Tipping can get a bit confusing for every traveller; simply because it varies a good deal from country to country. While in the United States a relatively copious tip is considered de rigeur, in Japan you may be given the eagle eye should you attempt to top up a bill – and in the UK, it’s common to tip, sure; but often between 10 percent and 20 percent, but not in all instances. So, should you be planning to visit the UK in the near future (not least London – and planning to stay somewhere like, say, the Park Grand London Lancaster Gate hotel), how to tip-toe through the tipping minefield? Here’s our guide…
Service charges
The 21st Century addition to the tipping conundrum is the ‘service charge’. If you’re not familiar with it, this tipping method sees a ‘pre-included’ top-up on a bill (often around the 12.5-percent-mark of the total). Note: a service charge retains the spirit of a tip, in that it’s a suggestion, not a pre-requisite; so, depending on the quality of the service you’ve received, be it in a restaurant, a bar, a café, a hotel or anywhere, you can opt out of adding paying the additional service charge without fear of appearing to be, well, an ungrateful skin-flint.
Tipping in hotels
Tipping etiquette in London accommodation – like, say, a Lancaster Gate hotel London – is, you’ll perhaps be relieved to hear, similar to how it is in accommodation to be found elsewhere in the world. For that member of staff who carries your luggage to your room (commonly referred to as bellhops in the United States, of course), a tip of between £1 and £5 is perfectly adequate, while room service/ housekeeping doesn’t tend to go in for tipping – but you may find some hotels subtly leave an envelope in the room for the purpose; so, if the mood takes you, £5-10 is common here. Concierge services, though, definitely welcome tipping; for instance, for booking a table at a restaurant or the rustling up of excellent tickets for a show or event something in the region of £10 would be fine, if not generous.
Taxicab tipping
With Uber absent from London for the foreseeable future, it may be that (should you be able to afford you it) you’ll want to spoil yourself by enjoying a journey or two during your stay in the capital in one of those iconic black taxicabs. And why not? Londoners are perhaps far more used to slumming it down on the Tube or via one of the ‘Boris bikes’, but hopping into a black cab is right up there on the must-do tourist experience scale with having an afternoon tea London.

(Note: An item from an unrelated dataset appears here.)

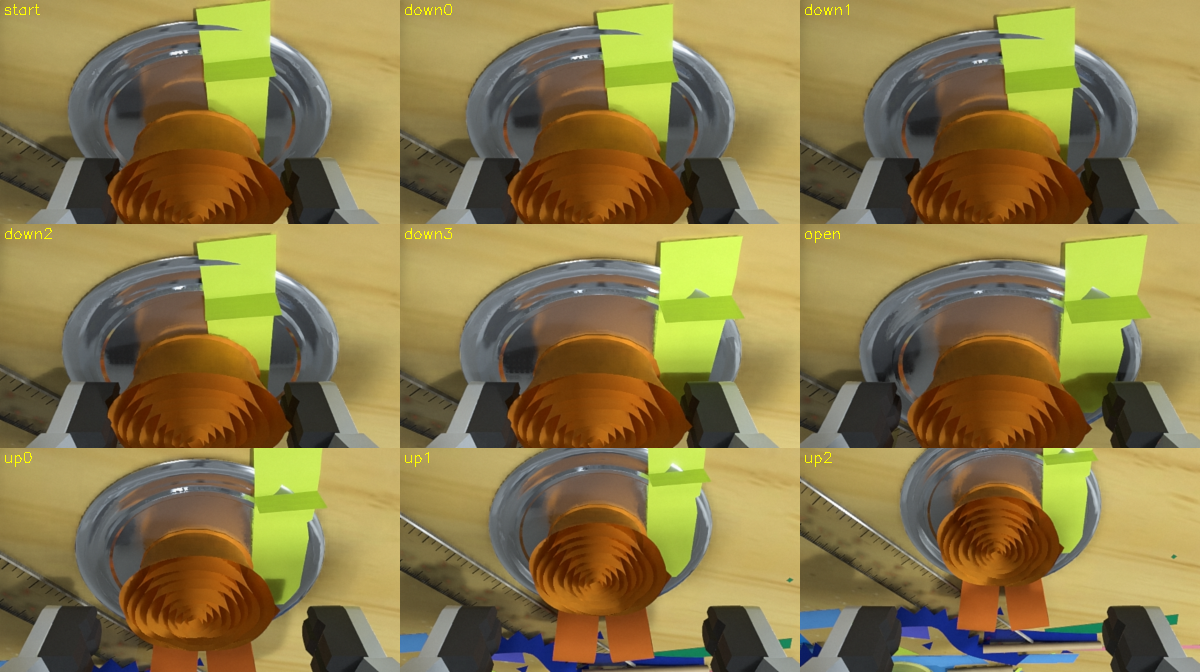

You’ll find that fares in black cabs are calculated via an electronic ‘meter’ and, on top of the fare, you’ll be expected to contribute a tip of around 10 percent the total fare, should you wish to do so. When it comes to minicabs (be sure to book one via a phone or app for safety reasons; don’t try hailing one on the side of the pavement), tips aren’t expected on top of a fare at all, but one’ll doubtless be more than welcomed by your driver.